Les Vogt for the Horsetrader - September 1st, 2016 - More with Les, Training

More With Les graphicLast issue, Les wrapped up Exercises 3 and 4. As we move into more athletic maneuvers, we examine a critical piece: collection.

Objectives
• To concentrate on driving your horse from the back with your legs, in order to create a soft, round frame
• To continue to integrate the concept of 50 percent hands/50 percent legs into your riding
• To learn how to handle a tough or belligerent horse
• To learn about the elevator bit and how it can help you in your training program

Things to Concentrate on
• Developing a conditioned response of using your hands and legs together to soften any resistance
• Learning to feel when the horse actually starts reaching further underneath himself in response to your legs
• Start to condition yourself to reinforce collection with your legs first, then your hands
• Maintaining the correct vertical flexion in all your work and exercises

A horse can’t give you really athletic maneuvers if he isn’t collected. First, collection’s emphasis on carrying the weight on the hindquarters puts the horse in a posture that allows him to maximize his power in all his maneuvers by loading the weight to the hindquarters, allowing him to move his front end more athletically and with less effort. Second, a collected frame is one that’s ready for anything. Think of a football player ready for a play to begin— poised, coiled and ready to go any direction. A collected horse is the same way—with his weight on his hindquarters, he is spring-loaded and ready to unload into your next cue.

With reining and cow horses, our goal is to eventually teach the horse to maintain this collected frame on his own, without him depending on us to enforce it or remind him. So while we’ll spend a lot of time on it during the next few months, our goal is to encourage the horse more and more to take responsibility for keeping himself in this collected frame that stays pre-loaded behind. Then we can move more confidently into the next levels of difficulty in our maneuvers and starting to work on cattle.

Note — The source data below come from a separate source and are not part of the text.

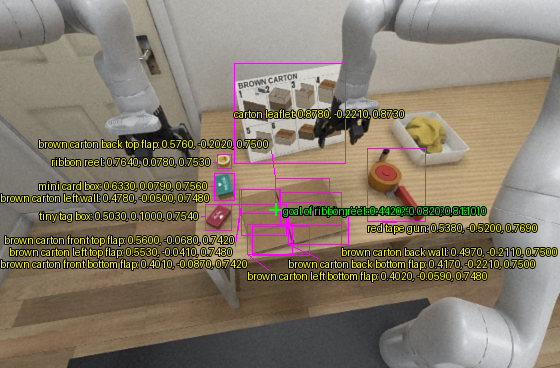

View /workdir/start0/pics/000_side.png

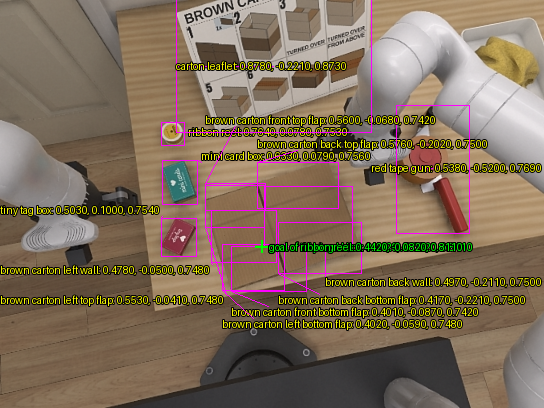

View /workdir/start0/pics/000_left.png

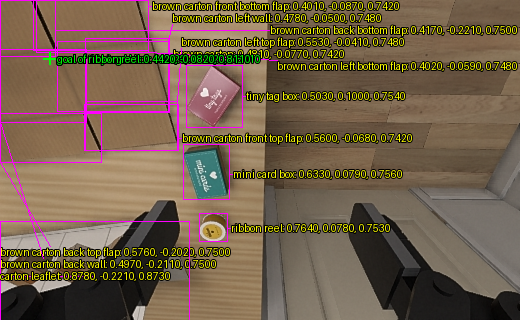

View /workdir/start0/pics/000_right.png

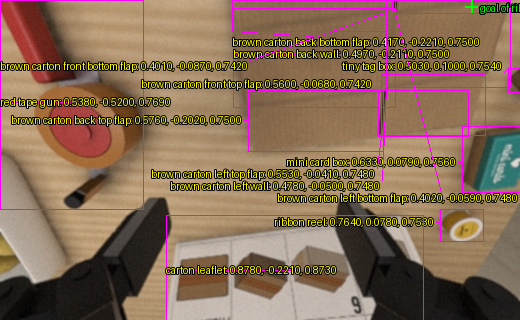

More with Les is a regular California Horsetrader column. Les Vogt has won more than 15 World Championships, including two wins at the NRCHA Snaffle Bit Futurity. Although Les still rides and occasionally shows, his focus is giving clinics around the world and developing products for the performance horseman. To learn more about Les and to see his clinic schedule, visit the Web site: www.lesvogt.com. You can also read previous More with Les columns at: news.horsetrader.com.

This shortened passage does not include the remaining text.